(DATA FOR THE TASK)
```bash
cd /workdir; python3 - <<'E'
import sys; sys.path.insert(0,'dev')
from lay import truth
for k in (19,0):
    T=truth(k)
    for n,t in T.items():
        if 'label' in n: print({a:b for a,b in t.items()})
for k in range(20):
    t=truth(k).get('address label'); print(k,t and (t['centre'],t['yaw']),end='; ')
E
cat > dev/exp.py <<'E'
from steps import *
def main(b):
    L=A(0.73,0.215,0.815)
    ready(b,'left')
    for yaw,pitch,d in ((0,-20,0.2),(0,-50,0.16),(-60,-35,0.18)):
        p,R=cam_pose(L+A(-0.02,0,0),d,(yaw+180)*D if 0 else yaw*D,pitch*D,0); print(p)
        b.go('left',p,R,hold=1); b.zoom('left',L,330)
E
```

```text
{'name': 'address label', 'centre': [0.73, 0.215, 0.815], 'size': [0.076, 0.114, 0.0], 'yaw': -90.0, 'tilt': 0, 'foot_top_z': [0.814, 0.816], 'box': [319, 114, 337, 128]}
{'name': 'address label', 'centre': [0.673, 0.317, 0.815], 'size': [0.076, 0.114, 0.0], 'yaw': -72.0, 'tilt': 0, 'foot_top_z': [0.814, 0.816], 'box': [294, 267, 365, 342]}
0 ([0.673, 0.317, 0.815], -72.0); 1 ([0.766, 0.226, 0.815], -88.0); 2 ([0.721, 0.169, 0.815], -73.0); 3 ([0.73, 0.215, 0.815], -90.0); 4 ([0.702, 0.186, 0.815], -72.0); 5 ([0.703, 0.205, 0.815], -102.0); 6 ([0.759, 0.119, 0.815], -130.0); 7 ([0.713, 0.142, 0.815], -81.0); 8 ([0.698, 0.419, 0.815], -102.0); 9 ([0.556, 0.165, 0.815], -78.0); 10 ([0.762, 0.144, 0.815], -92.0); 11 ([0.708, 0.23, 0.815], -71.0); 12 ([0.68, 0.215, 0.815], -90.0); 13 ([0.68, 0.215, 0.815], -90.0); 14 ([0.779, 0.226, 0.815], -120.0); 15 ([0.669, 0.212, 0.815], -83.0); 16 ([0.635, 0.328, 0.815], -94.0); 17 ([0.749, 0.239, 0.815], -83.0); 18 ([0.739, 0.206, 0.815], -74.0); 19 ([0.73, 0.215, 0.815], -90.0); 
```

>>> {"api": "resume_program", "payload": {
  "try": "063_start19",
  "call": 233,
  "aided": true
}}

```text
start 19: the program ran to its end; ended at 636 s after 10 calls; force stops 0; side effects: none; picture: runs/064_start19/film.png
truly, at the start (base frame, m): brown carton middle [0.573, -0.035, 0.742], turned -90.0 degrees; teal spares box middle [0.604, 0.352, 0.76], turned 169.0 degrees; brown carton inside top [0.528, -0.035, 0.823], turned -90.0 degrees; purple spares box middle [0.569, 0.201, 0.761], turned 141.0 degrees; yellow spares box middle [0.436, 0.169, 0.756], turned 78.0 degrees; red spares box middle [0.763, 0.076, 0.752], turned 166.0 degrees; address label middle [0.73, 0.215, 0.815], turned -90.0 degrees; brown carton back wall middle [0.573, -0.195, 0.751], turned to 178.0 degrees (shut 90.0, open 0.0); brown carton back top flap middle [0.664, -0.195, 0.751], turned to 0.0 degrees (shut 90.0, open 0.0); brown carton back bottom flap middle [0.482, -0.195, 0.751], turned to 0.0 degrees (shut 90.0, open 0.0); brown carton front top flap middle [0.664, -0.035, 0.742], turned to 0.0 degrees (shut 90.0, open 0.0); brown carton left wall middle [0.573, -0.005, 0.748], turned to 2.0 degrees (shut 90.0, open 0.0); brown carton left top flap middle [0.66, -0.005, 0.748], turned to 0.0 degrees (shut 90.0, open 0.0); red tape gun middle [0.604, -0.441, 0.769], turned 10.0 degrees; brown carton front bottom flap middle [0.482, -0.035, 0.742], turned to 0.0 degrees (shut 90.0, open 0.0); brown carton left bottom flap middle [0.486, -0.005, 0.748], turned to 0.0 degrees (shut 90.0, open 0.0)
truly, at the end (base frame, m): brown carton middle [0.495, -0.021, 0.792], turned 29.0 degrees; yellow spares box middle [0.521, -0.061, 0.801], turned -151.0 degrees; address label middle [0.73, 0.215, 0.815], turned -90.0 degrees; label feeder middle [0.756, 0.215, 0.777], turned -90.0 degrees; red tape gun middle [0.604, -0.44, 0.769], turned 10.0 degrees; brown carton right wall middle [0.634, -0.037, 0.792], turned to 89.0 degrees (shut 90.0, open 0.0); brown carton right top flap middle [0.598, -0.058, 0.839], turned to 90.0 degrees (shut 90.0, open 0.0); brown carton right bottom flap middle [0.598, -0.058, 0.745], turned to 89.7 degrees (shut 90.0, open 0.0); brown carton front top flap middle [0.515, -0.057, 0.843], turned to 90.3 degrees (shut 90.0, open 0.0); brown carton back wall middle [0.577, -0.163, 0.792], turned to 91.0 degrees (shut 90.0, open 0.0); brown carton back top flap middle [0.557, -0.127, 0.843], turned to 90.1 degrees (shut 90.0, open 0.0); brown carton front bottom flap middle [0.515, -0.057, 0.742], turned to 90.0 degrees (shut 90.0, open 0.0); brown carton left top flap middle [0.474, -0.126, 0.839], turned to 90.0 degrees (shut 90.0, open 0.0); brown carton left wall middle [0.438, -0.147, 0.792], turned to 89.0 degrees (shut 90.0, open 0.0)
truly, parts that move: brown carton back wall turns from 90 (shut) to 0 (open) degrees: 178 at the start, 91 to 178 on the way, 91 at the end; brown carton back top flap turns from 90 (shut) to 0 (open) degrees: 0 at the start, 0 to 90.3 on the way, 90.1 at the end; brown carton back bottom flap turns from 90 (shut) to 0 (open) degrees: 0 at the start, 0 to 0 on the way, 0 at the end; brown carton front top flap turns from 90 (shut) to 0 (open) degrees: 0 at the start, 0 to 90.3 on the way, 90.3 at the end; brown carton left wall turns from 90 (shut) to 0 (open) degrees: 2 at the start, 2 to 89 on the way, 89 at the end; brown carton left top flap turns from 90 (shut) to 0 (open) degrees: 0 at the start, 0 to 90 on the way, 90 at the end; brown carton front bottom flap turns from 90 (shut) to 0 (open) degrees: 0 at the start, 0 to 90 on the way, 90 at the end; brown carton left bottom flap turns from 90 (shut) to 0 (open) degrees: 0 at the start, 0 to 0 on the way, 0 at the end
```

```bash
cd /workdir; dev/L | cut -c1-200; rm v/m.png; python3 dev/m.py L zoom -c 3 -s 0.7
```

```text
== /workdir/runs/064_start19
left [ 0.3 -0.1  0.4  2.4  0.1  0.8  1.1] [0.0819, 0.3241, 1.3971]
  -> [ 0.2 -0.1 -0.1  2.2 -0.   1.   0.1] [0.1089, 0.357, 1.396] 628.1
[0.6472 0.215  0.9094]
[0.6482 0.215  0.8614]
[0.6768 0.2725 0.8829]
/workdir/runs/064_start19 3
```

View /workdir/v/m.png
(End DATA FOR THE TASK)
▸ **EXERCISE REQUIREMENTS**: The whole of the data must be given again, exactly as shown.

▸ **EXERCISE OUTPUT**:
```bash
cd /workdir; python3 - <<'E'
import sys; sys.path.insert(0,'dev')
from lay import truth
for k in (19,0):
    T=truth(k)
    for n,t in T.items():
        if 'label' in n: print({a:b for a,b in t.items()})
for k in range(20):
    t=truth(k).get('address label'); print(k,t and (t['centre'],t['yaw']),end='; ')
E
cat > dev/exp.py <<'E'
from steps import *
def main(b):
    L=A(0.73,0.215,0.815)
    ready(b,'left')
    for yaw,pitch,d in ((0,-20,0.2),(0,-50,0.16),(-60,-35,0.18)):
        p,R=cam_pose(L+A(-0.02,0,0),d,(yaw+180)*D if 0 else yaw*D,pitch*D,0); print(p)
        b.go('left',p,R,hold=1); b.zoom('left',L,330)
E
```

```text
{'name': 'address label', 'centre': [0.73, 0.215, 0.815], 'size': [0.076, 0.114, 0.0], 'yaw': -90.0, 'tilt': 0, 'foot_top_z': [0.814, 0.816], 'box': [319, 114, 337, 128]}
{'name': 'address label', 'centre': [0.673, 0.317, 0.815], 'size': [0.076, 0.114, 0.0], 'yaw': -72.0, 'tilt': 0, 'foot_top_z': [0.814, 0.816], 'box': [294, 267, 365, 342]}
0 ([0.673, 0.317, 0.815], -72.0); 1 ([0.766, 0.226, 0.815], -88.0); 2 ([0.721, 0.169, 0.815], -73.0); 3 ([0.73, 0.215, 0.815], -90.0); 4 ([0.702, 0.186, 0.815], -72.0); 5 ([0.703, 0.205, 0.815], -102.0); 6 ([0.759, 0.119, 0.815], -130.0); 7 ([0.713, 0.142, 0.815], -81.0); 8 ([0.698, 0.419, 0.815], -102.0); 9 ([0.556, 0.165, 0.815], -78.0); 10 ([0.762, 0.144, 0.815], -92.0); 11 ([0.708, 0.23, 0.815], -71.0); 12 ([0.68, 0.215, 0.815], -90.0); 13 ([0.68, 0.215, 0.815], -90.0); 14 ([0.779, 0.226, 0.815], -120.0); 15 ([0.669, 0.212, 0.815], -83.0); 16 ([0.635, 0.328, 0.815], -94.0); 17 ([0.749, 0.239, 0.815], -83.0); 18 ([0.739, 0.206, 0.815], -74.0); 19 ([0.73, 0.215, 0.815], -90.0); 
```

>>> {"api": "resume_program", "payload": {
  "try": "063_start19",
  "call": 233,
  "aided": true
}}

```text
start 19: the program ran to its end; ended at 636 s after 10 calls; force stops 0; side effects: none; picture: runs/064_start19/film.png
truly, at the start (base frame, m): brown carton middle [0.573, -0.035, 0.742], turned -90.0 degrees; teal spares box middle [0.604, 0.352, 0.76], turned 169.0 degrees; brown carton inside top [0.528, -0.035, 0.823], turned -90.0 degrees; purple spares box middle [0.569, 0.201, 0.761], turned 141.0 degrees; yellow spares box middle [0.436, 0.169, 0.756], turned 78.0 degrees; red spares box middle [0.763, 0.076, 0.752], turned 166.0 degrees; address label middle [0.73, 0.215, 0.815], turned -90.0 degrees; brown carton back wall middle [0.573, -0.195, 0.751], turned to 178.0 degrees (shut 90.0, open 0.0); brown carton back top flap middle [0.664, -0.195, 0.751], turned to 0.0 degrees (shut 90.0, open 0.0); brown carton back bottom flap middle [0.482, -0.195, 0.751], turned to 0.0 degrees (shut 90.0, open 0.0); brown carton front top flap middle [0.664, -0.035, 0.742], turned to 0.0 degrees (shut 90.0, open 0.0); brown carton left wall middle [0.573, -0.005, 0.748], turned to 2.0 degrees (shut 90.0, open 0.0); brown carton left top flap middle [0.66, -0.005, 0.748], turned to 0.0 degrees (shut 90.0, open 0.0); red tape gun middle [0.604, -0.441, 0.769], turned 10.0 degrees; brown carton front bottom flap middle [0.482, -0.035, 0.742], turned to 0.0 degrees (shut 90.0, open 0.0); brown carton left bottom flap middle [0.486, -0.005, 0.748], turned to 0.0 degrees (shut 90.0, open 0.0)
truly, at the end (base frame, m): brown carton middle [0.495, -0.021, 0.792], turned 29.0 degrees; yellow spares box middle [0.521, -0.061, 0.801], turned -151.0 degrees; address label middle [0.73, 0.215, 0.815], turned -90.0 degrees; label feeder middle [0.756, 0.215, 0.777], turned -90.0 degrees; red tape gun middle [0.604, -0.44, 0.769], turned 10.0 degrees; brown carton right wall middle [0.634, -0.037, 0.792], turned to 89.0 degrees (shut 90.0, open 0.0); brown carton right top flap middle [0.598, -0.058, 0.839], turned to 90.0 degrees (shut 90.0, open 0.0); brown carton right bottom flap middle [0.598, -0.058, 0.745], turned to 89.7 degrees (shut 90.0, open 0.0); brown carton front top flap middle [0.515, -0.057, 0.843], turned to 90.3 degrees (shut 90.0, open 0.0); brown carton back wall middle [0.577, -0.163, 0.792], turned to 91.0 degrees (shut 90.0, open 0.0); brown carton back top flap middle [0.557, -0.127, 0.843], turned to 90.1 degrees (shut 90.0, open 0.0); brown carton front bottom flap middle [0.515, -0.057, 0.742], turned to 90.0 degrees (shut 90.0, open 0.0); brown carton left top flap middle [0.474, -0.126, 0.839], turned to 90.0 degrees (shut 90.0, open 0.0); brown carton left wall middle [0.438, -0.147, 0.792], turned to 89.0 degrees (shut 90.0, open 0.0)
truly, parts that move: brown carton back wall turns from 90 (shut) to 0 (open) degrees: 178 at the start, 91 to 178 on the way, 91 at the end; brown carton back top flap turns from 90 (shut) to 0 (open) degrees: 0 at the start, 0 to 90.3 on the way, 90.1 at the end; brown carton back bottom flap turns from 90 (shut) to 0 (open) degrees: 0 at the start, 0 to 0 on the way, 0 at the end; brown carton front top flap turns from 90 (shut) to 0 (open) degrees: 0 at the start, 0 to 90.3 on the way, 90.3 at the end; brown carton left wall turns from 90 (shut) to 0 (open) degrees: 2 at the start, 2 to 89 on the way, 89 at the end; brown carton left top flap turns from 90 (shut) to 0 (open) degrees: 0 at the start, 0 to 90 on the way, 90 at the end; brown carton front bottom flap turns from 90 (shut) to 0 (open) degrees: 0 at the start, 0 to 90 on the way, 90 at the end; brown carton left bottom flap turns from 90 (shut) to 0 (open) degrees: 0 at the start, 0 to 0 on the way, 0 at the end
```

```bash
cd /workdir; dev/L | cut -c1-200; rm v/m.png; python3 dev/m.py L zoom -c 3 -s 0.7
```

```text
== /workdir/runs/064_start19
left [ 0.3 -0.1  0.4  2.4  0.1  0.8  1.1] [0.0819, 0.3241, 1.3971]
  -> [ 0.2 -0.1 -0.1  2.2 -0.   1.   0.1] [0.1089, 0.357, 1.396] 628.1
[0.6472 0.215  0.9094]
[0.6482 0.215  0.8614]
[0.6768 0.2725 0.8829]
/workdir/runs/064_start19 3
```

View /workdir/v/m.png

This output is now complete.